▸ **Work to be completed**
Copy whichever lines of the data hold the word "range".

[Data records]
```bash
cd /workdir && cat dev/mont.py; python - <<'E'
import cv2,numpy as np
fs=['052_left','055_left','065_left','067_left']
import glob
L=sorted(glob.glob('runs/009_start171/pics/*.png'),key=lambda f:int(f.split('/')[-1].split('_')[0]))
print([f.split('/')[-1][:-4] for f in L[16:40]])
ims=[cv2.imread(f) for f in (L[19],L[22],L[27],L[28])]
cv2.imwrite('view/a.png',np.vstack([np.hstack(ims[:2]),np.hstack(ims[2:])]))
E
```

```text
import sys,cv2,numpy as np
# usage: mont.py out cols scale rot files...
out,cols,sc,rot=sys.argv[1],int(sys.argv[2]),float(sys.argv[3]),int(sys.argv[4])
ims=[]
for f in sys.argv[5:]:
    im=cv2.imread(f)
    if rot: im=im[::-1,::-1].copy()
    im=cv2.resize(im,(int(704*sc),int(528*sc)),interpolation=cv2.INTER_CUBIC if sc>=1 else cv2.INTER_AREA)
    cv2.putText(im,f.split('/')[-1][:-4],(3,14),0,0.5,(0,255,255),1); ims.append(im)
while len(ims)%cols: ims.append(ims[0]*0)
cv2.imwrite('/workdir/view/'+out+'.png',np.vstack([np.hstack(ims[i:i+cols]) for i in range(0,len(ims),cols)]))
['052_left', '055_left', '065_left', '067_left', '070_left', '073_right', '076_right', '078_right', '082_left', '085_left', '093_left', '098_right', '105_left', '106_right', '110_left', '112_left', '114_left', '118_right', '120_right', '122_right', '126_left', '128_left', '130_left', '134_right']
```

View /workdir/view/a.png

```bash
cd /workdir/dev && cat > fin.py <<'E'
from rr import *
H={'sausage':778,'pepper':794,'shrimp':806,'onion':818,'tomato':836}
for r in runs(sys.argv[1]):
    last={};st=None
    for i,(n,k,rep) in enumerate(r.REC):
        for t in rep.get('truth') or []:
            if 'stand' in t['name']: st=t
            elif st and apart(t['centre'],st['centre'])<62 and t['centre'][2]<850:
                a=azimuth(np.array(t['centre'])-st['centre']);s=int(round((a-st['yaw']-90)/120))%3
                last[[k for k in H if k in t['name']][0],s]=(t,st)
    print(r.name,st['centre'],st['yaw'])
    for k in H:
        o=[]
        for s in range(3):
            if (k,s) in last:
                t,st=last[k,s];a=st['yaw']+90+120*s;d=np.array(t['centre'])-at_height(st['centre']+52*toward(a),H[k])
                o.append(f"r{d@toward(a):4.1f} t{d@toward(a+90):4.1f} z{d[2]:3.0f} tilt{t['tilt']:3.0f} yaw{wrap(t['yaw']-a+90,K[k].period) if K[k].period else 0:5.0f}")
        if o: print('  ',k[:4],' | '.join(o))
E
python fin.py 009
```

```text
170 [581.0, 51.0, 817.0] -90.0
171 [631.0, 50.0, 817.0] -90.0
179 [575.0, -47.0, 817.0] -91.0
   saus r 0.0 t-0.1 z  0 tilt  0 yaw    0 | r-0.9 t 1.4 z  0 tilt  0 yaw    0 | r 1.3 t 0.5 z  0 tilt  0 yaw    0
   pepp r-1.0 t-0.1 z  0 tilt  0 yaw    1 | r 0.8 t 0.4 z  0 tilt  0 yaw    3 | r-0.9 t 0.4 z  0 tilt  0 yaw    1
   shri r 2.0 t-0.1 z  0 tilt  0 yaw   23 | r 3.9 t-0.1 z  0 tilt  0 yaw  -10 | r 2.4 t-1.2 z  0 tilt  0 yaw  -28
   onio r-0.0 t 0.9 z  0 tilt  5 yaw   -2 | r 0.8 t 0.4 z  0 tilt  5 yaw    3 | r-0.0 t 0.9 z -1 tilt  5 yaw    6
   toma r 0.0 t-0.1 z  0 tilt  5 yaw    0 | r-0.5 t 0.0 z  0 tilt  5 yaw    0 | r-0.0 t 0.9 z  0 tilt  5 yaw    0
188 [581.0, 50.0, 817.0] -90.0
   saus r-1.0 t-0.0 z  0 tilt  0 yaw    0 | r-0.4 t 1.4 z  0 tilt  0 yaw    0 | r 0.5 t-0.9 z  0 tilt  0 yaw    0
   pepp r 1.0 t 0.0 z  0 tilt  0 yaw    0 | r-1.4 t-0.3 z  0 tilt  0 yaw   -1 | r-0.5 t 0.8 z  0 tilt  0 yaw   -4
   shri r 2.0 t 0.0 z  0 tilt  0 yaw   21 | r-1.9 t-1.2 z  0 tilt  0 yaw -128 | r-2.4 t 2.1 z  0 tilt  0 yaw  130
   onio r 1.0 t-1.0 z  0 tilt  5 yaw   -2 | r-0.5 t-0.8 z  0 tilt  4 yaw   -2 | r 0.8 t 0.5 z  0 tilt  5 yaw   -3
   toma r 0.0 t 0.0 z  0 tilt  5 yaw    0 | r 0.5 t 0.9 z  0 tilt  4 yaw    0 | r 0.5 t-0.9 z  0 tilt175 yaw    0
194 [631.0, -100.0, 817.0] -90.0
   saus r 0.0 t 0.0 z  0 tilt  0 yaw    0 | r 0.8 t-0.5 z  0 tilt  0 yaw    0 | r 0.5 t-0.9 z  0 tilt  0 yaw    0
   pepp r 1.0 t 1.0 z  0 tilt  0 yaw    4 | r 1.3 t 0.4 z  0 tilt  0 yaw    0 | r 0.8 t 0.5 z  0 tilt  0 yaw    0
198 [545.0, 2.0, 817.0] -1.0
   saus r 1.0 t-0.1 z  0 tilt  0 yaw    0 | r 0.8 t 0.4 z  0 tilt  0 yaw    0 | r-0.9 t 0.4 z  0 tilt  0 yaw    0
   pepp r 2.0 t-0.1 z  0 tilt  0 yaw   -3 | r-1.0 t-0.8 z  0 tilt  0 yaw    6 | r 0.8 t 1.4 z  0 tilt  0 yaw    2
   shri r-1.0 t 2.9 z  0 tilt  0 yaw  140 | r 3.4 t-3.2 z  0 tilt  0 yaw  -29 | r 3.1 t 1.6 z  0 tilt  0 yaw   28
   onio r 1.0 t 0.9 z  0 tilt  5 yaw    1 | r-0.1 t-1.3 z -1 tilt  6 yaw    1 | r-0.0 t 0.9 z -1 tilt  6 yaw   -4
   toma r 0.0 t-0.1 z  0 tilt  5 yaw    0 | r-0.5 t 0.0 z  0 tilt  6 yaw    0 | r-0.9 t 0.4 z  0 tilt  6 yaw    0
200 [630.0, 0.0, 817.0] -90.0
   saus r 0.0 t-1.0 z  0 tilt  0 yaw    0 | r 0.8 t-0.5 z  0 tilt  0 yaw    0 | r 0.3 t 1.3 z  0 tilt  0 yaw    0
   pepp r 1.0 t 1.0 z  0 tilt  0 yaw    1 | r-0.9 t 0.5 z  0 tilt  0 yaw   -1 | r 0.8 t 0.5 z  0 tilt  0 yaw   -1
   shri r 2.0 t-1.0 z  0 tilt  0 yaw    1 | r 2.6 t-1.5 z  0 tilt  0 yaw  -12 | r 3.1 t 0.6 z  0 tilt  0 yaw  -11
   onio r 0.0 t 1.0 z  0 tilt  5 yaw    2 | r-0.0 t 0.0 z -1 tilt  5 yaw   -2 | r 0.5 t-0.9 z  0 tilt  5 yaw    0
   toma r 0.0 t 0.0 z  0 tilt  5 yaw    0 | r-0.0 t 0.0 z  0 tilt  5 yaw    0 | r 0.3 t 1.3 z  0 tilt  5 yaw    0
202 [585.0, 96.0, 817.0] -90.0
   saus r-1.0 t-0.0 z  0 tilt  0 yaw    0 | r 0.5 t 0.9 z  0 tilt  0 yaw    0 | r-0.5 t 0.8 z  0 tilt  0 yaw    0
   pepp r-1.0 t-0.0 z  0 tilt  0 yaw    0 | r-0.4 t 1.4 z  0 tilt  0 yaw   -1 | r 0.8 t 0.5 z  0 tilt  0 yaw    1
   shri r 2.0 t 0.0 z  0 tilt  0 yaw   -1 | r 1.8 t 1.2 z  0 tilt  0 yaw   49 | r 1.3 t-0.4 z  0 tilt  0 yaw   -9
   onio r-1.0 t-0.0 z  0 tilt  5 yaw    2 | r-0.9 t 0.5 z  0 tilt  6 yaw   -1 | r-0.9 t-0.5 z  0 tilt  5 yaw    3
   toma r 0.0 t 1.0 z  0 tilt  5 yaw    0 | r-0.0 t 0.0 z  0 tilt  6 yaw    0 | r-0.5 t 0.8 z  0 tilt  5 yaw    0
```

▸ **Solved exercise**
cv2.imwrite('/workdir/view/'+out+'.png',np.vstack([np.hstack(ims[i:i+cols]) for i in range(0,len(ims),cols)]))
        for s in range(3):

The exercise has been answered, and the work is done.